Perspectivas mozartianas - II
Mozart
Concertos para Violino, Sinfonia Concertante para violino e viola
Giuliano Carminogla, Danusha Waskiewicz
Orchestra Mozart, Cláudio Abbado
2 cds Archiv/Universal
Mozart
Sinfonias nº 29, 33, 35 “Haffner”, 38 “Praga”, 41 “Júpiter”
Orchestra Mozart, Cláudio Abbado
2 cds Archiv/Universal
Podia esperar-se – e, no caso, mesmo temer – que Carminogla desse mostras do seu virtuosismo vertiginoso e sentido exuberante da ornamentação, que o tornaram um intérprete emblemático de Vivaldi, mas que seriam despropositado nos Concertos de Mozart.
Isso não ocorre. É de ter em conta que a gravação ocorreu depois de três anos de trabalho comum. Se há uma espantosa facilidade, muito caracteristicamente italiana, no manejo do arco, e uma sonoridade luminosa, Carmignola, e com ele a direcção de Abbado, dão mostras de uma permanente invenção do fraseado mas também de uma linha ampla. A finura e a elegância do desenho, a sonoridade resplandecente e o subtil recurso a um vibrato muito controlado, tornam o entendimento excepcional, o pico sendo o Rondó do Concerto nº 5. Mesmo que se sinta que na Sinfonia Concertante (que é, repete-se, uma das grandes obras de Mozart), a co-solista Danusha Waskiewicz não está exactamente ao mesmo nível (e a este respeito convém lembrar que na mesma obra, e numa edição que tem também os cinco Concertos para Violino, um Isaac Stern teve como cúmplice um intérprete tão qualificado como Pinchas Zukerman), esta publicação, e esta surpreendente estreia de Abbado à frente de uma formação com “instrumentos de época”, é de facto excepcional.

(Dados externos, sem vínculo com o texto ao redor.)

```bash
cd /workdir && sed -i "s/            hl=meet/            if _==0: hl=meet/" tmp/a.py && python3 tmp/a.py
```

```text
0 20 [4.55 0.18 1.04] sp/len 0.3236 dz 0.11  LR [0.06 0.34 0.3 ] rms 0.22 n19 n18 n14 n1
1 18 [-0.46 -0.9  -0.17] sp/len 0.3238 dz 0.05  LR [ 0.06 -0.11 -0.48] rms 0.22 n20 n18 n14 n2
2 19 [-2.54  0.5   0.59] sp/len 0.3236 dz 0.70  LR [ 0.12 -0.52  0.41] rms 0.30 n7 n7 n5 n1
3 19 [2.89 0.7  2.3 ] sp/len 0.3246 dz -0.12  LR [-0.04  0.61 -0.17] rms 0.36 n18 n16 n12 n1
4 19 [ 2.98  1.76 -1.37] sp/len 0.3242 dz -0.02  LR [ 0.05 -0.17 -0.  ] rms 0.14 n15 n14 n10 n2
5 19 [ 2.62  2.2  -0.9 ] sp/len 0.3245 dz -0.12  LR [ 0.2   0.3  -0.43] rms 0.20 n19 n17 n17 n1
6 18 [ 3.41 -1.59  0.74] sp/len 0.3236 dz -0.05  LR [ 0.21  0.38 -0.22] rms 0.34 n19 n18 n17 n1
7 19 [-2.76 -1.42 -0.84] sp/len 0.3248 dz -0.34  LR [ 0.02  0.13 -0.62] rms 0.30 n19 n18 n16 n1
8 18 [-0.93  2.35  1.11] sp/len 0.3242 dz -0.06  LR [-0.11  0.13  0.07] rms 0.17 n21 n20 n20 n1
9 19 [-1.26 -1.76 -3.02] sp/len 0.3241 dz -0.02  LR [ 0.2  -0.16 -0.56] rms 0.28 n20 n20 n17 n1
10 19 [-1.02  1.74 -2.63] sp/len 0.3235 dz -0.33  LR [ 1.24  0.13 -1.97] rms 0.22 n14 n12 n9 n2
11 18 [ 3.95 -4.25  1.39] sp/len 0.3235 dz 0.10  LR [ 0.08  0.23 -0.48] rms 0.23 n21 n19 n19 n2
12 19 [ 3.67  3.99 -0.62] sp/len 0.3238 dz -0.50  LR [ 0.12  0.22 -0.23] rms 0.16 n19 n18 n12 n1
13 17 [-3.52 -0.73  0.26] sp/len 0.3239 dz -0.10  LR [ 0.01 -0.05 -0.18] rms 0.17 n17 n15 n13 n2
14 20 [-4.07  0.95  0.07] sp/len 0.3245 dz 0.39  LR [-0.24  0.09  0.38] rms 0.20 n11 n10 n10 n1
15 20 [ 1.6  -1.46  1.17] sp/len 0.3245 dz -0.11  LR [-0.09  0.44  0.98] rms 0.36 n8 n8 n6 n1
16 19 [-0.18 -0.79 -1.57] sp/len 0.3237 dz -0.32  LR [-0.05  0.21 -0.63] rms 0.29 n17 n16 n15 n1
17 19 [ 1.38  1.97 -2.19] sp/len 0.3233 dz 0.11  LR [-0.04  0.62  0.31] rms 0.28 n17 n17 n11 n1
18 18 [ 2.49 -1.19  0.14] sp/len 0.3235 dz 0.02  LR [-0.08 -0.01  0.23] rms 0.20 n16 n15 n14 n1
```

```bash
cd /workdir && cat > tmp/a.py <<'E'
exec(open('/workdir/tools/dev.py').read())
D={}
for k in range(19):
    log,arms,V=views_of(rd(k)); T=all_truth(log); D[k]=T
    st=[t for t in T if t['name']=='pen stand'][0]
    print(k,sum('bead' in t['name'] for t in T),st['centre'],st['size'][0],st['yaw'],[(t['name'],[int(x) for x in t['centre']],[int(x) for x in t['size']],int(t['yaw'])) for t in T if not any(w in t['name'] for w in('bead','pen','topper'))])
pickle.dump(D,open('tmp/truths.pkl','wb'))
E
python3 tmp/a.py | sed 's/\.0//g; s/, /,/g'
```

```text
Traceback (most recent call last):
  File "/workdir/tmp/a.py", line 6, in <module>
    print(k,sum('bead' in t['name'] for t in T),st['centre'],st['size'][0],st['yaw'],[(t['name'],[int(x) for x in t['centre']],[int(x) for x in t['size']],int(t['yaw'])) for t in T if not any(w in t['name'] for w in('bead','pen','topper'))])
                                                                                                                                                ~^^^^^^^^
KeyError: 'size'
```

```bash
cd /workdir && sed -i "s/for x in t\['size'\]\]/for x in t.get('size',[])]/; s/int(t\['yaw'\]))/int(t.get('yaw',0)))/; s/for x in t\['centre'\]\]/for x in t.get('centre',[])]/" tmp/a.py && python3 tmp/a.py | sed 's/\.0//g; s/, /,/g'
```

Contrariamente ao disco dos Concertos, no das Sinfonias a Orchestra Mozart apresenta-se com instrumentos tradicionais, ainda que, seguramente, com cordas de tripa e com alguns instrumentos de sopro também de “época”.
“Cada coisa é o que é”, e por isso não se pode deixar, antes do mais, de notar a concretização. Não fosse o disco de René Jacobs com as mesmas Sinfonias nº 38 e 41, editado no ano passado, e este disco teria de ser citado como o mais notável registo recente de sinfonias mozartianas. Acontece que esse tal outro disco existe, como existem os de Harnoncourt com a Concertgebow. As comparações tornam ainda mais elucidativas algumas menores valias deste disco.
Diga-se que a escolha do programa é inteligentíssima, mostrando que Abbado fez uma funda redescoberta, uma reaprendizagem mesmo, da interpretação mozartiana. Faz todo o sentido incluir a Sinfonia nº 29, por assim dizer a primeira das sinfonias tardias, ou a observação que Abbado faz nas notas que o desenvolvimento do 1º andamento da “Haffner” prenuncia o primeiro tema do andamento final da “Júpiter”.
A variedade incisiva dos ataques é outro clara confirmação que em três anos Abbado e a Orquestra Mozart trabalharam aprofundadamente. No caso do maestro então, ele está literalmente “irreconhecível”, por comparação com todos os seus anteriores registos mozartianos. Tudo isto salientado como é devido, há também a dizer que o escrúpulo filológico que leva nomeadamente à observação de todas as repetições, e que faz em particular que o andamento inicial da Sinfonia “Praga” demore quase 18’, não deixa também de dar azo a que a tensão nem sempre seja constante, de resto nessa sinfonia como na derradeira “Júpiter”, e que haja um insuficiente relevo dos sopros.
É bem provável que, a existir apenas este disco das sinfonias, a reacção pudesse ainda assim ser mais entusiástica, tal o exemplo de inteligência e de autêntica “re-aprendizagem” por parte de Abbado. Mas não só essa escuta comparativa com Harnoncourt e Jacobs - e este último tanto mais quanto o programa coincide com o segundo disco do presente registo - elucida alguns limites, como sobretudo é o brilhantismo excepcional do disco dos Concertos de Violino que abre campo a que se considere que esta outra interpretação das sinfonias, notável que é, não atinge contudo os mesmos níveis.
Mas que fique bem claro que esse disco dos Concertos de Violino é doravante uma peça a considerar na discografia mozartiana em geral.